Post-Quantum Cryptography: From Theory to Adoption

Post-Quantum Cryptography banner with terminal output showing PQC-ready SSH configurations and the text “Are you PQC-Ready?”
Demonstrating Post-Quantum Cryptography in SSH with real-world readiness check.

The Quantum Threat

For decades, digital security has relied on RSA and elliptic curves, both considered secure against classical computing. Quantum computing changes this equation: Shor’s algorithm shows these schemes can be broken once quantum hardware reaches scale. Even if that milestone is years away, attackers can already capture encrypted traffic today and decrypt it later. This “harvest now, decrypt later” threat makes post-quantum cryptography (PQC) essential.

NIST Standardization

In 2016, the U.S. National Institute of Standards and Technology (NIST) launched a global competition to standardize PQC. After multiple evaluation rounds, NIST selected lattice-based algorithms as the foundation for the future:

  • CRYSTALS-Kyber (FIPS 203, draft) – key exchange
  • CRYSTALS-Dilithium (FIPS 204, draft) – digital signatures
  • FALCON (FIPS 205, draft) – compact signatures
  • SPHINCS+ (FIPS 206, draft) – hash-based, conservative fallback

Final standards are expected by 2025, giving organizations confidence to adopt algorithms that resist both classical and quantum attacks.

PQC and QKD Together

PQC is not the only piece of the puzzle. Quantum Key Distribution (QKD) is also emerging, using quantum physics to exchange keys securely. While QKD requires specialized hardware and cannot replace PQC, forward-looking organizations should prepare for a hybrid future where PQC and QKD complement each other.

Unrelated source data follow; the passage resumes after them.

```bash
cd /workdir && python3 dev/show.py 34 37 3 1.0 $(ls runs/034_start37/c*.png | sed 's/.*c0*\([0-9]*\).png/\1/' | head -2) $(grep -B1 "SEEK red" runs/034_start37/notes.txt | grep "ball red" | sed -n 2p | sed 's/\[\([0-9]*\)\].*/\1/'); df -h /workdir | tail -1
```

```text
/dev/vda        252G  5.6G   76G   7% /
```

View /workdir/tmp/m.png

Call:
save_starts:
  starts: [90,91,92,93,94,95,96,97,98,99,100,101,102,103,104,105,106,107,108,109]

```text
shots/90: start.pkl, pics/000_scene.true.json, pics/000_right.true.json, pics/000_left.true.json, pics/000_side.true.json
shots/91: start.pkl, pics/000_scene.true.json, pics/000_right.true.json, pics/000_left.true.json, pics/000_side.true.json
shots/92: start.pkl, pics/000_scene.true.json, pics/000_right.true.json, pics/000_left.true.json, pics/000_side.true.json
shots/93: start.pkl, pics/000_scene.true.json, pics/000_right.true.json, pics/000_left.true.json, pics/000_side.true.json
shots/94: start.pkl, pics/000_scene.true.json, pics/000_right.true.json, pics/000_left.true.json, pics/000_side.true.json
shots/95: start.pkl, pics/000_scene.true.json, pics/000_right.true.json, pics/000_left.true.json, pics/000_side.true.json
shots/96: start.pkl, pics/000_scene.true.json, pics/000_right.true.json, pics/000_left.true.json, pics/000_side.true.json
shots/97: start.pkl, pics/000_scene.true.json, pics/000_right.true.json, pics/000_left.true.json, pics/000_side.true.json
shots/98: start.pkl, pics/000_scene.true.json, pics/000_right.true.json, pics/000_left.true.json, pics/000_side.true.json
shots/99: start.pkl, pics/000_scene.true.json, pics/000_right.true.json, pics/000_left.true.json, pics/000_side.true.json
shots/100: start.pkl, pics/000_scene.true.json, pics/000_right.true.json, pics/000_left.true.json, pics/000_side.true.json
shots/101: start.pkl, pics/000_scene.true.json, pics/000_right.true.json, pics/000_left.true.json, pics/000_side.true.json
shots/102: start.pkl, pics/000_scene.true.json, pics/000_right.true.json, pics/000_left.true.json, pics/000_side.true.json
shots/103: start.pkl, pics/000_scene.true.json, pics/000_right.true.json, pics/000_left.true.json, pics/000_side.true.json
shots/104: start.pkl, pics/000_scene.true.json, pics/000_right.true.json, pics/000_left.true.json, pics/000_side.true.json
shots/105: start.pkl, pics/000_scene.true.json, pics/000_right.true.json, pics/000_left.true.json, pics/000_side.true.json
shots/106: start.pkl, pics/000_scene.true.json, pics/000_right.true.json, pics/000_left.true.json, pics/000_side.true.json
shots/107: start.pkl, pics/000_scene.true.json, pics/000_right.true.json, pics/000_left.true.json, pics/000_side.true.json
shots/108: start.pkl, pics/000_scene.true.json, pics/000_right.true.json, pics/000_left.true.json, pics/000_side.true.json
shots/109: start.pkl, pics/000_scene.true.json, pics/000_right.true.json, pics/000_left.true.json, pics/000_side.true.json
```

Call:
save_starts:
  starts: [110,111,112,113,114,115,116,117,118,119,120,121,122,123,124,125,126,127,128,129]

Where PQC Is Already Appearing

  • TLS: Cloud providers already test PQC-hybrid TLS 1.3 handshakes (Kyber + X25519).
  • SSH: OpenSSH has been at the forefront. Version 9.0 added NTRU (sntrup), 9.9 introduced Kyber (mlkem), and as of OpenSSH 10.0, Kyber hybrids are the default key exchange.
  • VPNs: Both IPsec and OpenVPN communities are experimenting with PQC-hybrid handshakes under IETF drafts.
  • Databases: Secure connections rely on TLS. Once OpenSSL integrates the NIST algorithms, PostgreSQL, MySQL, and MongoDB will inherit PQC protection seamlessly.

Start with Inventory

Transitioning to PQC is not simply about upgrading libraries. The first step is asset and software inventory: organizations must know which systems, applications, and protocols depend on cryptography. Without this map, migration planning is blind.

Take my own environment as an example:

  • Perimeter: Cloudflare (CF) → Nginx reverse proxy
  • Application: WordPress frontend with database backend
  • Infrastructure: OpenVPN for remote access and SSH for management

Each layer — from TLS termination at Cloudflare to SSH key exchange on servers — must be evaluated for PQC readiness. Some components already support it (e.g., OpenSSH 10.0 with Kyber), others depend on OpenSSL’s roadmap, and some may eventually integrate QKD.

The Time to Prepare Is Now

The quantum threat may feel abstract, but migration takes years. The right moment to prepare is today:

  • Start with crypto inventory
  • Monitor vendor roadmaps
  • Experiment with PQC where support already exists

The organizations that plan now will be secure tomorrow.